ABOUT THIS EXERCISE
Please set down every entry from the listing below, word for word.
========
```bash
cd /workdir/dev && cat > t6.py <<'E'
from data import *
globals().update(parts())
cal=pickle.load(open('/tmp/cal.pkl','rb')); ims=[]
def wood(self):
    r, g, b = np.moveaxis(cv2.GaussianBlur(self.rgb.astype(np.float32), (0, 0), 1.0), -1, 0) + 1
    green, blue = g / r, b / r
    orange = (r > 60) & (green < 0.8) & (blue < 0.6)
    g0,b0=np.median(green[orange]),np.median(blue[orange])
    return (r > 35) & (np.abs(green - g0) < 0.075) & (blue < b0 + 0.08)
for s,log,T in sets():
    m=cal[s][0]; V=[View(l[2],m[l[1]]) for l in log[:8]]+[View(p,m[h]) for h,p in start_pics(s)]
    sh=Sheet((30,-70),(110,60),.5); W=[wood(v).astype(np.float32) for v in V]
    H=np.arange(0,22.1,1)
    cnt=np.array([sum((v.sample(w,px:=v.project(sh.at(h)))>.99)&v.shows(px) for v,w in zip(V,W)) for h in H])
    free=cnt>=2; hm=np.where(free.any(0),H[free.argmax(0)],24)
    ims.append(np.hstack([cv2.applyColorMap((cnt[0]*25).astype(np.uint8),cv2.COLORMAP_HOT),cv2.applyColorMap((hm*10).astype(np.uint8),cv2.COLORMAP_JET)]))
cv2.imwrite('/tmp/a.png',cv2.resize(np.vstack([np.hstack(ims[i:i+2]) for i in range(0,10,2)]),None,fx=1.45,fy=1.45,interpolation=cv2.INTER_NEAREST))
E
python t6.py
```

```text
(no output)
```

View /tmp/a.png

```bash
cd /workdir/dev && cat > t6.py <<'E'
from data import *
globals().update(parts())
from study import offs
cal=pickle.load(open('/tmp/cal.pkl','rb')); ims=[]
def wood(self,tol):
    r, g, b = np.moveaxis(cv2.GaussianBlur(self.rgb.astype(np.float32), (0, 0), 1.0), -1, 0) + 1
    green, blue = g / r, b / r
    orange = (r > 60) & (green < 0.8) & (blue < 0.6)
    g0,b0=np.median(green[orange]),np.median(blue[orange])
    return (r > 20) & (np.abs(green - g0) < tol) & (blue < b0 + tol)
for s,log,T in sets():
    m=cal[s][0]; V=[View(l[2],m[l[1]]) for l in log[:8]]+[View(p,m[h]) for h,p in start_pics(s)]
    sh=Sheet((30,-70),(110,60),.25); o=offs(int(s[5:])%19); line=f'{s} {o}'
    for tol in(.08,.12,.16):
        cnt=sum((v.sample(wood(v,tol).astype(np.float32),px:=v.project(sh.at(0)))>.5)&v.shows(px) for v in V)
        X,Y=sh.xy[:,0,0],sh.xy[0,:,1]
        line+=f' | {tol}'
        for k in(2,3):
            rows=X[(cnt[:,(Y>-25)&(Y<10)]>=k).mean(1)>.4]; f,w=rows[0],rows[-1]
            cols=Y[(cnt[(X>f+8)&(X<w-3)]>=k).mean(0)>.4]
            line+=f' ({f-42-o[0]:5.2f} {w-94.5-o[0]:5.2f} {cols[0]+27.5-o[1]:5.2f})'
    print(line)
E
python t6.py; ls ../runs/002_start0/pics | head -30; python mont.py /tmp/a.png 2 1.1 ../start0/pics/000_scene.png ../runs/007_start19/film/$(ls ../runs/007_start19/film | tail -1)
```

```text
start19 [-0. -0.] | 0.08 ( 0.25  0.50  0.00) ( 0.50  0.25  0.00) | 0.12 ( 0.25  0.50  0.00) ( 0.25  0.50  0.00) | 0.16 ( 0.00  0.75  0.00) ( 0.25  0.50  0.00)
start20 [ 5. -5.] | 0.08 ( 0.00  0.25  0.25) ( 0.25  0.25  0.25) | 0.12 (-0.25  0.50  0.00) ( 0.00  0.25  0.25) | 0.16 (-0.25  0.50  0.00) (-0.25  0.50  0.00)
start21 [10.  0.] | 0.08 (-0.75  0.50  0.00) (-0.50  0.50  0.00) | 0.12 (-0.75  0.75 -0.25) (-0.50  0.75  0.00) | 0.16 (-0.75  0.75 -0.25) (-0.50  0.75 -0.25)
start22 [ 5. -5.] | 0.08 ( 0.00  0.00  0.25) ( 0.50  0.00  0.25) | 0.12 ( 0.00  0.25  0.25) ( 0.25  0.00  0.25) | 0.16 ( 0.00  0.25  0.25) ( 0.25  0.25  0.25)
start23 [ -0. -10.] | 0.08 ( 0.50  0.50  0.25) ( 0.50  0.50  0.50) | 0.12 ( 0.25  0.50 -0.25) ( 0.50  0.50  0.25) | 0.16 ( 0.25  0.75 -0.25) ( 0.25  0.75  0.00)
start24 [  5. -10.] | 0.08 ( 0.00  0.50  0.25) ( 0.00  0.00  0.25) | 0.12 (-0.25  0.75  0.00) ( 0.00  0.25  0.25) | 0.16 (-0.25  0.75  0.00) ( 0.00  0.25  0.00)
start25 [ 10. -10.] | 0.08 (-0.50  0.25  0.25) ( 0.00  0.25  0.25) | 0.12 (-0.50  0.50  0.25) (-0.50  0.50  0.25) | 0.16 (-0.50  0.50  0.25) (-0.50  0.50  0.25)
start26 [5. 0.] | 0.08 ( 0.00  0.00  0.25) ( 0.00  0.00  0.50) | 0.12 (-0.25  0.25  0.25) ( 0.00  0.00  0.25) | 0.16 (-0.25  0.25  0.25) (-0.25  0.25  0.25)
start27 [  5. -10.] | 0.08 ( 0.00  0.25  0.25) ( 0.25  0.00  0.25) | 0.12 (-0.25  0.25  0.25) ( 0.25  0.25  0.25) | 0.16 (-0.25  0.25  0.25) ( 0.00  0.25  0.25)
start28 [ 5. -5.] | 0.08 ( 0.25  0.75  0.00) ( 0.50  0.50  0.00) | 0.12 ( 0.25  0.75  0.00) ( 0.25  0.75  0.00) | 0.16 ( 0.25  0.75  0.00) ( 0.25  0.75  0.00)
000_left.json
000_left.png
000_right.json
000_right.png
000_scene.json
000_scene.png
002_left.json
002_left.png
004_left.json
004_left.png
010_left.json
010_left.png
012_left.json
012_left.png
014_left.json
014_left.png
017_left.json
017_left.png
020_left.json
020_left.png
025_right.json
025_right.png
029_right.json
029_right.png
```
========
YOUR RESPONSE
```bash
cd /workdir/dev && cat > t6.py <<'E'
from data import *
globals().update(parts())
cal=pickle.load(open('/tmp/cal.pkl','rb')); ims=[]
def wood(self):
    r, g, b = np.moveaxis(cv2.GaussianBlur(self.rgb.astype(np.float32), (0, 0), 1.0), -1, 0) + 1
    green, blue = g / r, b / r
    orange = (r > 60) & (green < 0.8) & (blue < 0.6)
    g0,b0=np.median(green[orange]),np.median(blue[orange])
    return (r > 35) & (np.abs(green - g0) < 0.075) & (blue < b0 + 0.08)
for s,log,T in sets():
    m=cal[s][0]; V=[View(l[2],m[l[1]]) for l in log[:8]]+[View(p,m[h]) for h,p in start_pics(s)]
    sh=Sheet((30,-70),(110,60),.5); W=[wood(v).astype(np.float32) for v in V]
    H=np.arange(0,22.1,1)
    cnt=np.array([sum((v.sample(w,px:=v.project(sh.at(h)))>.99)&v.shows(px) for v,w in zip(V,W)) for h in H])
    free=cnt>=2; hm=np.where(free.any(0),H[free.argmax(0)],24)
    ims.append(np.hstack([cv2.applyColorMap((cnt[0]*25).astype(np.uint8),cv2.COLORMAP_HOT),cv2.applyColorMap((hm*10).astype(np.uint8),cv2.COLORMAP_JET)]))
cv2.imwrite('/tmp/a.png',cv2.resize(np.vstack([np.hstack(ims[i:i+2]) for i in range(0,10,2)]),None,fx=1.45,fy=1.45,interpolation=cv2.INTER_NEAREST))
E
python t6.py
```

```text
(no output)
```

View /tmp/a.png

```bash
cd /workdir/dev && cat > t6.py <<'E'
from data import *
globals().update(parts())
from study import offs
cal=pickle.load(open('/tmp/cal.pkl','rb')); ims=[]
def wood(self,tol):
    r, g, b = np.moveaxis(cv2.GaussianBlur(self.rgb.astype(np.float32), (0, 0), 1.0), -1, 0) + 1
    green, blue = g / r, b / r
    orange = (r > 60) & (green < 0.8) & (blue < 0.6)
    g0,b0=np.median(green[orange]),np.median(blue[orange])
    return (r > 20) & (np.abs(green - g0) < tol) & (blue < b0 + tol)
for s,log,T in sets():
    m=cal[s][0]; V=[View(l[2],m[l[1]]) for l in log[:8]]+[View(p,m[h]) for h,p in start_pics(s)]
    sh=Sheet((30,-70),(110,60),.25); o=offs(int(s[5:])%19); line=f'{s} {o}'
    for tol in(.08,.12,.16):
        cnt=sum((v.sample(wood(v,tol).astype(np.float32),px:=v.project(sh.at(0)))>.5)&v.shows(px) for v in V)
        X,Y=sh.xy[:,0,0],sh.xy[0,:,1]
        line+=f' | {tol}'
        for k in(2,3):
            rows=X[(cnt[:,(Y>-25)&(Y<10)]>=k).mean(1)>.4]; f,w=rows[0],rows[-1]
            cols=Y[(cnt[(X>f+8)&(X<w-3)]>=k).mean(0)>.4]
            line+=f' ({f-42-o[0]:5.2f} {w-94.5-o[0]:5.2f} {cols[0]+27.5-o[1]:5.2f})'
    print(line)
E
python t6.py; ls ../runs/002_start0/pics | head -30; python mont.py /tmp/a.png 2 1.1 ../start0/pics/000_scene.png ../runs/007_start19/film/$(ls ../runs/007_start19/film | tail -1)
```

```text
start19 [-0. -0.] | 0.08 ( 0.25  0.50  0.00) ( 0.50  0.25  0.00) | 0.12 ( 0.25  0.50  0.00) ( 0.25  0.50  0.00) | 0.16 ( 0.00  0.75  0.00) ( 0.25  0.50  0.00)
start20 [ 5. -5.] | 0.08 ( 0.00  0.25  0.25) ( 0.25  0.25  0.25) | 0.12 (-0.25  0.50  0.00) ( 0.00  0.25  0.25) | 0.16 (-0.25  0.50  0.00) (-0.25  0.50  0.00)
start21 [10.  0.] | 0.08 (-0.75  0.50  0.00) (-0.50  0.50  0.00) | 0.12 (-0.75  0.75 -0.25) (-0.50  0.75  0.00) | 0.16 (-0.75  0.75 -0.25) (-0.50  0.75 -0.25)
start22 [ 5. -5.] | 0.08 ( 0.00  0.00  0.25) ( 0.50  0.00  0.25) | 0.12 ( 0.00  0.25  0.25) ( 0.25  0.00  0.25) | 0.16 ( 0.00  0.25  0.25) ( 0.25  0.25  0.25)
start23 [ -0. -10.] | 0.08 ( 0.50  0.50  0.25) ( 0.50  0.50  0.50) | 0.12 ( 0.25  0.50 -0.25) ( 0.50  0.50  0.25) | 0.16 ( 0.25  0.75 -0.25) ( 0.25  0.75  0.00)
start24 [  5. -10.] | 0.08 ( 0.00  0.50  0.25) ( 0.00  0.00  0.25) | 0.12 (-0.25  0.75  0.00) ( 0.00  0.25  0.25) | 0.16 (-0.25  0.75  0.00) ( 0.00  0.25  0.00)
start25 [ 10. -10.] | 0.08 (-0.50  0.25  0.25) ( 0.00  0.25  0.25) | 0.12 (-0.50  0.50  0.25) (-0.50  0.50  0.25) | 0.16 (-0.50  0.50  0.25) (-0.50  0.50  0.25)
start26 [5. 0.] | 0.08 ( 0.00  0.00  0.25) ( 0.00  0.00  0.50) | 0.12 (-0.25  0.25  0.25) ( 0.00  0.00  0.25) | 0.16 (-0.25  0.25  0.25) (-0.25  0.25  0.25)
start27 [  5. -10.] | 0.08 ( 0.00  0.25  0.25) ( 0.25  0.00  0.25) | 0.12 (-0.25  0.25  0.25) ( 0.25  0.25  0.25) | 0.16 (-0.25  0.25  0.25) ( 0.00  0.25  0.25)
start28 [ 5. -5.] | 0.08 ( 0.25  0.75  0.00) ( 0.50  0.50  0.00) | 0.12 ( 0.25  0.75  0.00) ( 0.25  0.75  0.00) | 0.16 ( 0.25  0.75  0.00) ( 0.25  0.75  0.00)
000_left.json
000_left.png
000_right.json
000_right.png
000_scene.json
000_scene.png
002_left.json
002_left.png
004_left.json
004_left.png
010_left.json
010_left.png
012_left.json
012_left.png
014_left.json
014_left.png
017_left.json
017_left.png
020_left.json
020_left.png
025_right.json
025_right.png
029_right.json
029_right.png
```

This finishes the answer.